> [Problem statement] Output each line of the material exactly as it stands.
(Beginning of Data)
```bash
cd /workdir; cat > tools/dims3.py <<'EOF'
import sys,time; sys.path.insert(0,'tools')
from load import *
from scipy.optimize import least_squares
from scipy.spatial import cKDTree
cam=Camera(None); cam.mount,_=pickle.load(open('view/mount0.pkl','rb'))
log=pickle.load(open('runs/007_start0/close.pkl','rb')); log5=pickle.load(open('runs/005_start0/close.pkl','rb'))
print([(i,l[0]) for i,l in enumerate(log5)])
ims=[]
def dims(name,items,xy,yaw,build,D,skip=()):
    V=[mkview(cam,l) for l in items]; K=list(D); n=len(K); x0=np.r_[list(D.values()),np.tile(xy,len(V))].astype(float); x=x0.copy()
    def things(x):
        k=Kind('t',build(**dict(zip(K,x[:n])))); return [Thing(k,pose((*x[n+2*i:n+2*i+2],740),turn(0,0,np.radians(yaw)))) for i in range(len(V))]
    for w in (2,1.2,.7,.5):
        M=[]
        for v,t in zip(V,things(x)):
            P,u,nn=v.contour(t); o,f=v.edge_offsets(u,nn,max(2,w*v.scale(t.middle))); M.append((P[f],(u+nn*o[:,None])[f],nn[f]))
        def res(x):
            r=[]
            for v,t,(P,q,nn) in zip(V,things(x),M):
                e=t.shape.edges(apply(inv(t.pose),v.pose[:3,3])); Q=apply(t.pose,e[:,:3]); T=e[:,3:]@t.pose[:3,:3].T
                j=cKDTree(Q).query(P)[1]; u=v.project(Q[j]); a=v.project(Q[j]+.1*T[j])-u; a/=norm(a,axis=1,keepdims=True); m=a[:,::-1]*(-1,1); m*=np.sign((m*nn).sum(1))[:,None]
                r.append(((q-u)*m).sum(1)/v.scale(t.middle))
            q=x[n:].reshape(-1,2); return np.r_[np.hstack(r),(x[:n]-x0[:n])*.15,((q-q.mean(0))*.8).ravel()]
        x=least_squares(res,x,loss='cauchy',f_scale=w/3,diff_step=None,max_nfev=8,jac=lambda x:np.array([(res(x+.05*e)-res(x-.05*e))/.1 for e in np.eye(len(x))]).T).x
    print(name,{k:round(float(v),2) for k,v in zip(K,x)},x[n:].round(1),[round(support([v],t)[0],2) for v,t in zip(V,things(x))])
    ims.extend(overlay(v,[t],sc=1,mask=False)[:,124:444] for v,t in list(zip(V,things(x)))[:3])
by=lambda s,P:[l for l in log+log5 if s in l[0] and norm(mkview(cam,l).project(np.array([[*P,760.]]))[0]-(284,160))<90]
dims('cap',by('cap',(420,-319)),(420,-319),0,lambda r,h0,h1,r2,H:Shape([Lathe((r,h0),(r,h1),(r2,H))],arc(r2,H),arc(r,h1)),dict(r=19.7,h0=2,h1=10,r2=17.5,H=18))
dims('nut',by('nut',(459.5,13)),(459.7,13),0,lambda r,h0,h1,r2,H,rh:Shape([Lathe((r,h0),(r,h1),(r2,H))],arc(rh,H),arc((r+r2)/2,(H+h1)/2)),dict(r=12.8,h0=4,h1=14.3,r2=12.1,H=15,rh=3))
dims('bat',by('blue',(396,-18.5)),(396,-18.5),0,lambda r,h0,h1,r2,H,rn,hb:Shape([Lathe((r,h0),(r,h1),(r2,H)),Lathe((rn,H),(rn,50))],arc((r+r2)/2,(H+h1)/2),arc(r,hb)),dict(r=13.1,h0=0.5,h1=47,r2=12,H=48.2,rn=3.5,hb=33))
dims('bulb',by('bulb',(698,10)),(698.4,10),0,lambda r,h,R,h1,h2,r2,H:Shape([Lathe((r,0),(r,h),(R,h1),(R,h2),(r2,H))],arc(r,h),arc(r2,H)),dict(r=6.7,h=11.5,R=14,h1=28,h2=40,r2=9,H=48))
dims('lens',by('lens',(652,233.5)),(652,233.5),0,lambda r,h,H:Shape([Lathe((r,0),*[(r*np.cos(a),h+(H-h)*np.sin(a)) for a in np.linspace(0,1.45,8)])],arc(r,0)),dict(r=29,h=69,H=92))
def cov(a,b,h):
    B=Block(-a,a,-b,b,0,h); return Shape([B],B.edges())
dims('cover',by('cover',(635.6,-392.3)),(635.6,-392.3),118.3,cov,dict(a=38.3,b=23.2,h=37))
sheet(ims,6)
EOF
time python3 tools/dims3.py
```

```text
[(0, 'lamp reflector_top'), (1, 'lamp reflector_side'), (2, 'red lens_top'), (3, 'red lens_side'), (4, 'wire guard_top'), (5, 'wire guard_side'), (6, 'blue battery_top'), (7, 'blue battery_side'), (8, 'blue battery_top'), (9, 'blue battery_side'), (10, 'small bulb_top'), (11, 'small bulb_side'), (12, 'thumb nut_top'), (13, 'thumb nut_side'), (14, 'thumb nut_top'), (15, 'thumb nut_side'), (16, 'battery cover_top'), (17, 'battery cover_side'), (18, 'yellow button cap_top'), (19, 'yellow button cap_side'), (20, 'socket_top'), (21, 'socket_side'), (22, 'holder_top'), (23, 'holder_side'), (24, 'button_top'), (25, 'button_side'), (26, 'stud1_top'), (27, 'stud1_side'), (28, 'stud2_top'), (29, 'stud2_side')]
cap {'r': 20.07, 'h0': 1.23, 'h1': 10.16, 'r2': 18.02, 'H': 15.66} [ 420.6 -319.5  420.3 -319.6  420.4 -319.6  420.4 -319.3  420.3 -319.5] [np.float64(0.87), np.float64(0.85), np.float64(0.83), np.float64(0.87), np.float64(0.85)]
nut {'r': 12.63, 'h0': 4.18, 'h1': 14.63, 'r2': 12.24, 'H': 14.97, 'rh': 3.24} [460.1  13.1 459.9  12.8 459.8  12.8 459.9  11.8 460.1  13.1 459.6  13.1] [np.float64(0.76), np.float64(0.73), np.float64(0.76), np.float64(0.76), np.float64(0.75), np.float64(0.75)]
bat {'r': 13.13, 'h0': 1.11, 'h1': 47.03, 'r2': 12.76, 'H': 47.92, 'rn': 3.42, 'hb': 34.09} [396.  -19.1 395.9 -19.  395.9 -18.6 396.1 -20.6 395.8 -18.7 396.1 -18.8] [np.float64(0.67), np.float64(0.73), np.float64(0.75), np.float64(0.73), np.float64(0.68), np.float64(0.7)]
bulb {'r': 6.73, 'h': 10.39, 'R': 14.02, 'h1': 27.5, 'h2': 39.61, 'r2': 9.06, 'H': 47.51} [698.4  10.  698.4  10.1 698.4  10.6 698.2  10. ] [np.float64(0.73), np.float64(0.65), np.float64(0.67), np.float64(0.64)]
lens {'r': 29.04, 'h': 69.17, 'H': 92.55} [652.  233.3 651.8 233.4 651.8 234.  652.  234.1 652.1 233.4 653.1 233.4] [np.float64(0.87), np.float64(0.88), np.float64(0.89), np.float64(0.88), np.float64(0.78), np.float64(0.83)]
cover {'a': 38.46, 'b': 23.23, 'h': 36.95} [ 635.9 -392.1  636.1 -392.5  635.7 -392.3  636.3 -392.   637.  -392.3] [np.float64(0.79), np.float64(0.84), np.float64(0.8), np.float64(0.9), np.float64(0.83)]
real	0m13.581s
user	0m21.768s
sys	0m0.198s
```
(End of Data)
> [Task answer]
```bash
cd /workdir; cat > tools/dims3.py <<'EOF'
import sys,time; sys.path.insert(0,'tools')
from load import *
from scipy.optimize import least_squares
from scipy.spatial import cKDTree
cam=Camera(None); cam.mount,_=pickle.load(open('view/mount0.pkl','rb'))
log=pickle.load(open('runs/007_start0/close.pkl','rb')); log5=pickle.load(open('runs/005_start0/close.pkl','rb'))
print([(i,l[0]) for i,l in enumerate(log5)])
ims=[]
def dims(name,items,xy,yaw,build,D,skip=()):
    V=[mkview(cam,l) for l in items]; K=list(D); n=len(K); x0=np.r_[list(D.values()),np.tile(xy,len(V))].astype(float); x=x0.copy()
    def things(x):
        k=Kind('t',build(**dict(zip(K,x[:n])))); return [Thing(k,pose((*x[n+2*i:n+2*i+2],740),turn(0,0,np.radians(yaw)))) for i in range(len(V))]
    for w in (2,1.2,.7,.5):
        M=[]
        for v,t in zip(V,things(x)):
            P,u,nn=v.contour(t); o,f=v.edge_offsets(u,nn,max(2,w*v.scale(t.middle))); M.append((P[f],(u+nn*o[:,None])[f],nn[f]))
        def res(x):
            r=[]
            for v,t,(P,q,nn) in zip(V,things(x),M):
                e=t.shape.edges(apply(inv(t.pose),v.pose[:3,3])); Q=apply(t.pose,e[:,:3]); T=e[:,3:]@t.pose[:3,:3].T
                j=cKDTree(Q).query(P)[1]; u=v.project(Q[j]); a=v.project(Q[j]+.1*T[j])-u; a/=norm(a,axis=1,keepdims=True); m=a[:,::-1]*(-1,1); m*=np.sign((m*nn).sum(1))[:,None]
                r.append(((q-u)*m).sum(1)/v.scale(t.middle))
            q=x[n:].reshape(-1,2); return np.r_[np.hstack(r),(x[:n]-x0[:n])*.15,((q-q.mean(0))*.8).ravel()]
        x=least_squares(res,x,loss='cauchy',f_scale=w/3,diff_step=None,max_nfev=8,jac=lambda x:np.array([(res(x+.05*e)-res(x-.05*e))/.1 for e in np.eye(len(x))]).T).x
    print(name,{k:round(float(v),2) for k,v in zip(K,x)},x[n:].round(1),[round(support([v],t)[0],2) for v,t in zip(V,things(x))])
    ims.extend(overlay(v,[t],sc=1,mask=False)[:,124:444] for v,t in list(zip(V,things(x)))[:3])
by=lambda s,P:[l for l in log+log5 if s in l[0] and norm(mkview(cam,l).project(np.array([[*P,760.]]))[0]-(284,160))<90]
dims('cap',by('cap',(420,-319)),(420,-319),0,lambda r,h0,h1,r2,H:Shape([Lathe((r,h0),(r,h1),(r2,H))],arc(r2,H),arc(r,h1)),dict(r=19.7,h0=2,h1=10,r2=17.5,H=18))
dims('nut',by('nut',(459.5,13)),(459.7,13),0,lambda r,h0,h1,r2,H,rh:Shape([Lathe((r,h0),(r,h1),(r2,H))],arc(rh,H),arc((r+r2)/2,(H+h1)/2)),dict(r=12.8,h0=4,h1=14.3,r2=12.1,H=15,rh=3))
dims('bat',by('blue',(396,-18.5)),(396,-18.5),0,lambda r,h0,h1,r2,H,rn,hb:Shape([Lathe((r,h0),(r,h1),(r2,H)),Lathe((rn,H),(rn,50))],arc((r+r2)/2,(H+h1)/2),arc(r,hb)),dict(r=13.1,h0=0.5,h1=47,r2=12,H=48.2,rn=3.5,hb=33))
dims('bulb',by('bulb',(698,10)),(698.4,10),0,lambda r,h,R,h1,h2,r2,H:Shape([Lathe((r,0),(r,h),(R,h1),(R,h2),(r2,H))],arc(r,h),arc(r2,H)),dict(r=6.7,h=11.5,R=14,h1=28,h2=40,r2=9,H=48))
dims('lens',by('lens',(652,233.5)),(652,233.5),0,lambda r,h,H:Shape([Lathe((r,0),*[(r*np.cos(a),h+(H-h)*np.sin(a)) for a in np.linspace(0,1.45,8)])],arc(r,0)),dict(r=29,h=69,H=92))
def cov(a,b,h):
    B=Block(-a,a,-b,b,0,h); return Shape([B],B.edges())
dims('cover',by('cover',(635.6,-392.3)),(635.6,-392.3),118.3,cov,dict(a=38.3,b=23.2,h=37))
sheet(ims,6)
EOF
time python3 tools/dims3.py
```

```text
[(0, 'lamp reflector_top'), (1, 'lamp reflector_side'), (2, 'red lens_top'), (3, 'red lens_side'), (4, 'wire guard_top'), (5, 'wire guard_side'), (6, 'blue battery_top'), (7, 'blue battery_side'), (8, 'blue battery_top'), (9, 'blue battery_side'), (10, 'small bulb_top'), (11, 'small bulb_side'), (12, 'thumb nut_top'), (13, 'thumb nut_side'), (14, 'thumb nut_top'), (15, 'thumb nut_side'), (16, 'battery cover_top'), (17, 'battery cover_side'), (18, 'yellow button cap_top'), (19, 'yellow button cap_side'), (20, 'socket_top'), (21, 'socket_side'), (22, 'holder_top'), (23, 'holder_side'), (24, 'button_top'), (25, 'button_side'), (26, 'stud1_top'), (27, 'stud1_side'), (28, 'stud2_top'), (29, 'stud2_side')]
cap {'r': 20.07, 'h0': 1.23, 'h1': 10.16, 'r2': 18.02, 'H': 15.66} [ 420.6 -319.5  420.3 -319.6  420.4 -319.6  420.4 -319.3  420.3 -319.5] [np.float64(0.87), np.float64(0.85), np.float64(0.83), np.float64(0.87), np.float64(0.85)]
nut {'r': 12.63, 'h0': 4.18, 'h1': 14.63, 'r2': 12.24, 'H': 14.97, 'rh': 3.24} [460.1  13.1 459.9  12.8 459.8  12.8 459.9  11.8 460.1  13.1 459.6  13.1] [np.float64(0.76), np.float64(0.73), np.float64(0.76), np.float64(0.76), np.float64(0.75), np.float64(0.75)]
bat {'r': 13.13, 'h0': 1.11, 'h1': 47.03, 'r2': 12.76, 'H': 47.92, 'rn': 3.42, 'hb': 34.09} [396.  -19.1 395.9 -19.  395.9 -18.6 396.1 -20.6 395.8 -18.7 396.1 -18.8] [np.float64(0.67), np.float64(0.73), np.float64(0.75), np.float64(0.73), np.float64(0.68), np.float64(0.7)]
bulb {'r': 6.73, 'h': 10.39, 'R': 14.02, 'h1': 27.5, 'h2': 39.61, 'r2': 9.06, 'H': 47.51} [698.4  10.  698.4  10.1 698.4  10.6 698.2  10. ] [np.float64(0.73), np.float64(0.65), np.float64(0.67), np.float64(0.64)]
lens {'r': 29.04, 'h': 69.17, 'H': 92.55} [652.  233.3 651.8 233.4 651.8 234.  652.  234.1 652.1 233.4 653.1 233.4] [np.float64(0.87), np.float64(0.88), np.float64(0.89), np.float64(0.88), np.float64(0.78), np.float64(0.83)]
cover {'a': 38.46, 'b': 23.23, 'h': 36.95} [ 635.9 -392.1  636.1 -392.5  635.7 -392.3  636.3 -392.   637.  -392.3] [np.float64(0.79), np.float64(0.84), np.float64(0.8), np.float64(0.9), np.float64(0.83)]
real	0m13.581s
user	0m21.768s
sys	0m0.198s
```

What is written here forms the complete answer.